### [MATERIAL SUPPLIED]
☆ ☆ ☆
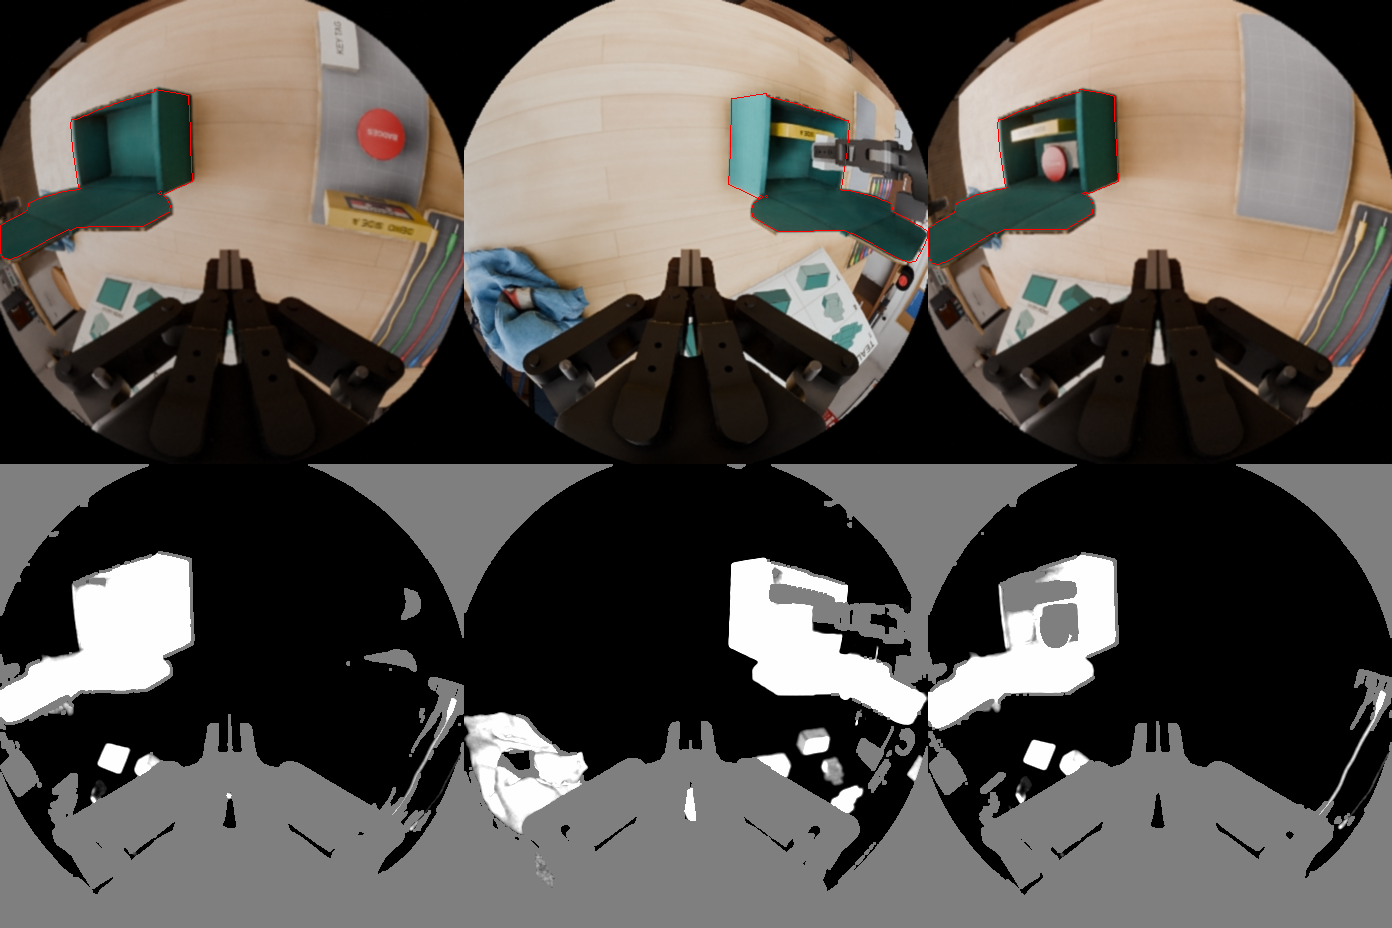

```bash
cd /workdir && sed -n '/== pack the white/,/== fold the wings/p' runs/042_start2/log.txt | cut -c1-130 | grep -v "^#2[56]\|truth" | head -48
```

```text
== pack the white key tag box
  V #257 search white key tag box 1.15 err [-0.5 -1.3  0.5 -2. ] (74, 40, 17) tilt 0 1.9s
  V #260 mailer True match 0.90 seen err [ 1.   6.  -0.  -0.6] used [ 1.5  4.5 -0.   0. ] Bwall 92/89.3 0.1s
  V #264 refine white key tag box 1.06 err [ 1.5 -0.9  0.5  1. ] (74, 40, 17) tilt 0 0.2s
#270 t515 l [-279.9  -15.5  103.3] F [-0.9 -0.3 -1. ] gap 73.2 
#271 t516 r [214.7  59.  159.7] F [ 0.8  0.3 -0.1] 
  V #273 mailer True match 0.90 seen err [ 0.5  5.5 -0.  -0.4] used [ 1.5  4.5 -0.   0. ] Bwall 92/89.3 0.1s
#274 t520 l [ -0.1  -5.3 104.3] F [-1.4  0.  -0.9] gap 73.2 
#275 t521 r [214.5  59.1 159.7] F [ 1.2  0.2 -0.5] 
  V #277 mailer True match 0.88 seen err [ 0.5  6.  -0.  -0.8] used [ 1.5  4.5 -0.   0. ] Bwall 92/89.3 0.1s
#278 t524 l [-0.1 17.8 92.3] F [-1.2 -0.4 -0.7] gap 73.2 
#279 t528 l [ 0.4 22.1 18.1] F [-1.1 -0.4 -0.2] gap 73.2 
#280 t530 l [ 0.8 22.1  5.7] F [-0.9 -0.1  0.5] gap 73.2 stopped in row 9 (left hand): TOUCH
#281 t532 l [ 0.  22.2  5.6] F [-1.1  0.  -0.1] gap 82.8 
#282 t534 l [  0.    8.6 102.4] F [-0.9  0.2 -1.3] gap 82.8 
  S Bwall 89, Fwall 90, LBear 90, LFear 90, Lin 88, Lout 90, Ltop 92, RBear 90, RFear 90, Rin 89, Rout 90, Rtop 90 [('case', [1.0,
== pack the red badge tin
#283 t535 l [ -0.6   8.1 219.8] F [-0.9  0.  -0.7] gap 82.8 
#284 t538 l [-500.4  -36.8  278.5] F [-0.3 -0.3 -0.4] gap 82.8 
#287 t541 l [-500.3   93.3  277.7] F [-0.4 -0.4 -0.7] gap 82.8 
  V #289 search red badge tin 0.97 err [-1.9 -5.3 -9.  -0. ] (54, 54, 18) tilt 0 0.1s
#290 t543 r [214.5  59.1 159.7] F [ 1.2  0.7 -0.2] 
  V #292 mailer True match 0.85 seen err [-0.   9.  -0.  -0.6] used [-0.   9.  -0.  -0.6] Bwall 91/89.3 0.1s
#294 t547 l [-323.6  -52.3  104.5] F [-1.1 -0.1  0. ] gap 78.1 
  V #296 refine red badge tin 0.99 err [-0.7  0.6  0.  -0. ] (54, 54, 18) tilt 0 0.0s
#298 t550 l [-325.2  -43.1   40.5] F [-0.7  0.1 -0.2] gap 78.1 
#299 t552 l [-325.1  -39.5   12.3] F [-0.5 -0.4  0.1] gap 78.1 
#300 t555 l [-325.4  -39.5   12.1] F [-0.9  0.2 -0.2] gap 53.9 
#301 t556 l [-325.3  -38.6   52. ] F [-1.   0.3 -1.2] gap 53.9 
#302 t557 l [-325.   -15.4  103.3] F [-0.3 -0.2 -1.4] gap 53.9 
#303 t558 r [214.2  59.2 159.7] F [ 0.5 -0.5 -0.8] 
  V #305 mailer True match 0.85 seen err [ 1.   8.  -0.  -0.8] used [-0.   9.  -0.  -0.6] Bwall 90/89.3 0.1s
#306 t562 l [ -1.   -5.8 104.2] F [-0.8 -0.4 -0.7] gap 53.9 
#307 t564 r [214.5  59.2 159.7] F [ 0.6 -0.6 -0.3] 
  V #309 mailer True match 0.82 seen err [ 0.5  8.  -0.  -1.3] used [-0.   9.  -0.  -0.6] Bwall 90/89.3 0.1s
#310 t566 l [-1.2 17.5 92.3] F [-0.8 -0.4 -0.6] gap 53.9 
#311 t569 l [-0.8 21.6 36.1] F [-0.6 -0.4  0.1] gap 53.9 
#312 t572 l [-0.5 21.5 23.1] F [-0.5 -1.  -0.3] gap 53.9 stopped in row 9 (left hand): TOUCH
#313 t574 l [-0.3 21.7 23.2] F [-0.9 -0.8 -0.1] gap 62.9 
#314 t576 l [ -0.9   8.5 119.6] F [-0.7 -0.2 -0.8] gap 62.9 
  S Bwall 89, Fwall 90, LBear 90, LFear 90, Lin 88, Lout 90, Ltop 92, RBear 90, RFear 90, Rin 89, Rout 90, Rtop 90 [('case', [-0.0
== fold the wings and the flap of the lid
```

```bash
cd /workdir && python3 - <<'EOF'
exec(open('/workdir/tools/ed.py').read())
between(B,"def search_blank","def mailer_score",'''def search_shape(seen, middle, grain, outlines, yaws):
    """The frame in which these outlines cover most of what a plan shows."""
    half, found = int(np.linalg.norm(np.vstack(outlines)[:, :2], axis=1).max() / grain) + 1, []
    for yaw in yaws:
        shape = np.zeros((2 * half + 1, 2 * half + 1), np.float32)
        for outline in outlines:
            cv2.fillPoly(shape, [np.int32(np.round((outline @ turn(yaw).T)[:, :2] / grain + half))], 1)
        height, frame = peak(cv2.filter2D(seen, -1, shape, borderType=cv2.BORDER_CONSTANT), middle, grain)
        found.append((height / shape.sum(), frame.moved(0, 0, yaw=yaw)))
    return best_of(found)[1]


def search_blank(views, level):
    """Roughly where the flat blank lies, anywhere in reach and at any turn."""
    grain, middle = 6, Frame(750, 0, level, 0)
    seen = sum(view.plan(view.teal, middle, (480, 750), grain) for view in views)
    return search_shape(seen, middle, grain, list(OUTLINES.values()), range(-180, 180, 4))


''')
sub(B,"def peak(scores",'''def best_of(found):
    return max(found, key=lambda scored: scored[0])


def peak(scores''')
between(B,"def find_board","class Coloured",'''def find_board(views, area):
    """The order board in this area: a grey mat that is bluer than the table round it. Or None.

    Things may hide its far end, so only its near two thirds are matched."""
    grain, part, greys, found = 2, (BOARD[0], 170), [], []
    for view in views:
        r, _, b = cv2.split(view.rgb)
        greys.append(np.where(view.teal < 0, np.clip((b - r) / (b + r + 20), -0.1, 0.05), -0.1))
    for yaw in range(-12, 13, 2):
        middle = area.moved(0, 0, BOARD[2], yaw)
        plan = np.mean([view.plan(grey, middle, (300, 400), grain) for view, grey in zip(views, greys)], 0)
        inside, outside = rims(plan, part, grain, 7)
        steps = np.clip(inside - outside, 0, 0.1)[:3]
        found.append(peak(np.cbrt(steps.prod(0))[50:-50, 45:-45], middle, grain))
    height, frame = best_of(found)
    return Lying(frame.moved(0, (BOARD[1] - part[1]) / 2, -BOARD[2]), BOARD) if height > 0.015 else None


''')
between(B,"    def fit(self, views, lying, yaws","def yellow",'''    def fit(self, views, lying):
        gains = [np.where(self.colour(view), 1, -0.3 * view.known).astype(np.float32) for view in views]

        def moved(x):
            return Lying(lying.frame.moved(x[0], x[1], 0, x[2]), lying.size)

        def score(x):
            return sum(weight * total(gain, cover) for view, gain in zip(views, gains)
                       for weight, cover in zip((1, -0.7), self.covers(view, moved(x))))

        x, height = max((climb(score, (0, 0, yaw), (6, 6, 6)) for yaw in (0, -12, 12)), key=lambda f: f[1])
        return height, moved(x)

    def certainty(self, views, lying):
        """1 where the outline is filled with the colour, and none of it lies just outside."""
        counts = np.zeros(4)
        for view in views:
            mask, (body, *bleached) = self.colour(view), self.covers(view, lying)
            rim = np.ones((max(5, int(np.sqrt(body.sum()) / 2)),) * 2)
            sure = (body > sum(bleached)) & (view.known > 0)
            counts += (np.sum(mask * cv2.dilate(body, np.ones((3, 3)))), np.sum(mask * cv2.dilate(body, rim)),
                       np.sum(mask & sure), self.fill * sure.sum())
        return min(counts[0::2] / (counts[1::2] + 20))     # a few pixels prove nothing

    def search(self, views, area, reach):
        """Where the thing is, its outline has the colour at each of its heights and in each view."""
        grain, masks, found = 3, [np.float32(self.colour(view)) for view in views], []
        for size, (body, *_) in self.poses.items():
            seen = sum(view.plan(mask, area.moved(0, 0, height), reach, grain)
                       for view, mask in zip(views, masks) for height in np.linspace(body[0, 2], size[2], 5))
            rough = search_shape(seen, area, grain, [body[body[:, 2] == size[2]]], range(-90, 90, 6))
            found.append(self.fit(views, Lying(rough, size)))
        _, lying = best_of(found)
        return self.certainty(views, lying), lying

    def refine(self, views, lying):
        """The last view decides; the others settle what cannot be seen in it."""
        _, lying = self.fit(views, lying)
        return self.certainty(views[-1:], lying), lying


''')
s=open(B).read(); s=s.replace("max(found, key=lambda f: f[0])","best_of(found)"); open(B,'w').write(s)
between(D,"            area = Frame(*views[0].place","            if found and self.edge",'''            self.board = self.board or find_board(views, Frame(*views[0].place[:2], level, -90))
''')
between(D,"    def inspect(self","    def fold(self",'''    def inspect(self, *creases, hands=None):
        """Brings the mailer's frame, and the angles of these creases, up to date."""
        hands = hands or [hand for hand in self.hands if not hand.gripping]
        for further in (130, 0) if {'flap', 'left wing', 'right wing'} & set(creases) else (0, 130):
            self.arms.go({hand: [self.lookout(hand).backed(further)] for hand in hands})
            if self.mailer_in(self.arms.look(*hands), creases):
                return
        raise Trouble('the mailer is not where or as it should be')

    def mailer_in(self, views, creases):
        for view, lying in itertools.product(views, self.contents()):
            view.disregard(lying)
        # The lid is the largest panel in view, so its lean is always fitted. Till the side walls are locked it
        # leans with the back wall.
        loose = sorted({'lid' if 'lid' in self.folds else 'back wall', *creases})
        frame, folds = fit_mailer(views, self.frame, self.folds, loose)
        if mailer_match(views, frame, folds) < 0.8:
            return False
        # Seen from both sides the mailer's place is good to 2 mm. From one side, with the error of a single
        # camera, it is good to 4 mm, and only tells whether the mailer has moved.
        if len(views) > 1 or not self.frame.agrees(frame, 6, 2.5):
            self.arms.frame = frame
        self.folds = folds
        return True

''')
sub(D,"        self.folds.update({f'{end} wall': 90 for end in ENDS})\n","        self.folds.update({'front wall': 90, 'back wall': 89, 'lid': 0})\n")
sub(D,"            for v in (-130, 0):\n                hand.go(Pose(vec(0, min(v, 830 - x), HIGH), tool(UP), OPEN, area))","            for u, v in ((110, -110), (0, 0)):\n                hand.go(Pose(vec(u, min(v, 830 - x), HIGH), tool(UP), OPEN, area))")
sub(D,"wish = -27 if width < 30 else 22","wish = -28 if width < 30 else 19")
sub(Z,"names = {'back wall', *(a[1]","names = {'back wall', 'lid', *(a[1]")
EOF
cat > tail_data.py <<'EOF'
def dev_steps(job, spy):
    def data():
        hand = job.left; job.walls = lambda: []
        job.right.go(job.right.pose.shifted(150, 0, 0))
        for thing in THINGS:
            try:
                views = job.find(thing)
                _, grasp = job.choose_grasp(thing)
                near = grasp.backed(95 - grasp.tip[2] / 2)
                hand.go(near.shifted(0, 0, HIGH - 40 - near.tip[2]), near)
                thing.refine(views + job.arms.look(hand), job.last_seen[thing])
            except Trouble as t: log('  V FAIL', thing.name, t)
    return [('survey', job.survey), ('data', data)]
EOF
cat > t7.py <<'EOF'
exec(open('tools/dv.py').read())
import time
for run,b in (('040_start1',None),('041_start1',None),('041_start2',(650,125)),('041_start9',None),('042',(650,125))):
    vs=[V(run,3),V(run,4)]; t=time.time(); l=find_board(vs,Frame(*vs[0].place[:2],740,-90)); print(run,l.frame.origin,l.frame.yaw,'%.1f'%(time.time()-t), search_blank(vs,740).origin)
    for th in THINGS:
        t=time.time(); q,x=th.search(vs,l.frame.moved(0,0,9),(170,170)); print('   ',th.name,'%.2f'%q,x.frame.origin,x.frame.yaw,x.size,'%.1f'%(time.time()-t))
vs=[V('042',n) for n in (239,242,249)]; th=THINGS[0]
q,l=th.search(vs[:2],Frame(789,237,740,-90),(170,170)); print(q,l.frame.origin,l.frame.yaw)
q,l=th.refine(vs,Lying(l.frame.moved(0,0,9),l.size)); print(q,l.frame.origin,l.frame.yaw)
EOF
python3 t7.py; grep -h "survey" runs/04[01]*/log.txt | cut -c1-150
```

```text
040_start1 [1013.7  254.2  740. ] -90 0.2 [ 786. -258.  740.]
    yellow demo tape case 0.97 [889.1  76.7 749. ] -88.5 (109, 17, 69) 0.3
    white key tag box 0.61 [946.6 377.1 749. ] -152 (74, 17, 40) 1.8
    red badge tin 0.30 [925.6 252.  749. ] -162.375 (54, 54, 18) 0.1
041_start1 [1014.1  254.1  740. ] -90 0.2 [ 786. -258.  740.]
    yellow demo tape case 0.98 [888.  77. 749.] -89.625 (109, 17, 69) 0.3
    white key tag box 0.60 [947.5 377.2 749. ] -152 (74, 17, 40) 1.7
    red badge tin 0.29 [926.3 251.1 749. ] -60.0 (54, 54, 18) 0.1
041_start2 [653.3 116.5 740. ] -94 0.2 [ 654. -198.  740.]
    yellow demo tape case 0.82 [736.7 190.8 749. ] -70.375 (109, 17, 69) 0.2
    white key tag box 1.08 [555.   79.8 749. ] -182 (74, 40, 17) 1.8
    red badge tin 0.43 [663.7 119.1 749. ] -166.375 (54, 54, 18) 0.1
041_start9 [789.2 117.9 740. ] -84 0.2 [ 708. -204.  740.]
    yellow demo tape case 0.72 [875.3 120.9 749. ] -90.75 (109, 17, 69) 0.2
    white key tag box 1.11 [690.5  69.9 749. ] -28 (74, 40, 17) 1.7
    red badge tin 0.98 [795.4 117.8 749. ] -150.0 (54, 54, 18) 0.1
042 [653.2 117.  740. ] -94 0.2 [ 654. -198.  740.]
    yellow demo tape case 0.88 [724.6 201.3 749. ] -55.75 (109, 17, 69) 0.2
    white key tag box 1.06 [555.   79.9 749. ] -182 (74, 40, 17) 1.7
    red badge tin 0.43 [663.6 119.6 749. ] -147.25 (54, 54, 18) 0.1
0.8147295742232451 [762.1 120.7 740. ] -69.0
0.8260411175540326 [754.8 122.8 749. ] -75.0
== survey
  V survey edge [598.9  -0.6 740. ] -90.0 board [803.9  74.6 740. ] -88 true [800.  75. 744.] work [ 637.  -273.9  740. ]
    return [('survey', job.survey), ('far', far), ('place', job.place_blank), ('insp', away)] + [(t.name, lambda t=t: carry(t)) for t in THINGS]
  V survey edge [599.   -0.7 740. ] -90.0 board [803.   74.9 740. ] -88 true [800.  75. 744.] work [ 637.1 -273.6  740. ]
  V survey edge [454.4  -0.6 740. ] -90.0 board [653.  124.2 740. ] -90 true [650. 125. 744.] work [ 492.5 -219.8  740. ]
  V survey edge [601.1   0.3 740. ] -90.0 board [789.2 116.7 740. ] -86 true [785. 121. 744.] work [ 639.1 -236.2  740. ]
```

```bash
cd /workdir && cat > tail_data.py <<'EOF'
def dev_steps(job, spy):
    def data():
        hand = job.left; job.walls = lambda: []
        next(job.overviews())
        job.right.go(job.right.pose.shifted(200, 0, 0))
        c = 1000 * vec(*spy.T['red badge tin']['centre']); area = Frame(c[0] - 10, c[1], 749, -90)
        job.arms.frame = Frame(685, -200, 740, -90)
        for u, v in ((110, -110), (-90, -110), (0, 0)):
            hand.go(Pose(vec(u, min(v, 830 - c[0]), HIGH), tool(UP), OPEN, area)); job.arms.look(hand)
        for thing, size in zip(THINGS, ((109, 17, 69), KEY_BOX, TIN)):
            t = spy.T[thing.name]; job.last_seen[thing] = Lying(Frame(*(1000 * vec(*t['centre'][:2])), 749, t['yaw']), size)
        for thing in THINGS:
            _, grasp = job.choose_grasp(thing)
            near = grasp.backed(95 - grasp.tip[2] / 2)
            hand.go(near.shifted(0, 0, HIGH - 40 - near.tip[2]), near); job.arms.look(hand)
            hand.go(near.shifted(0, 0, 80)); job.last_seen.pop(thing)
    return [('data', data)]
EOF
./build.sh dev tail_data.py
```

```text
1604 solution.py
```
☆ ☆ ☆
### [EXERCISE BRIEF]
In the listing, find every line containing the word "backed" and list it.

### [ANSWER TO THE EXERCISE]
            self.arms.go({hand: [self.lookout(hand).backed(further)] for hand in hands})
                near = grasp.backed(95 - grasp.tip[2] / 2)
            near = grasp.backed(95 - grasp.tip[2] / 2)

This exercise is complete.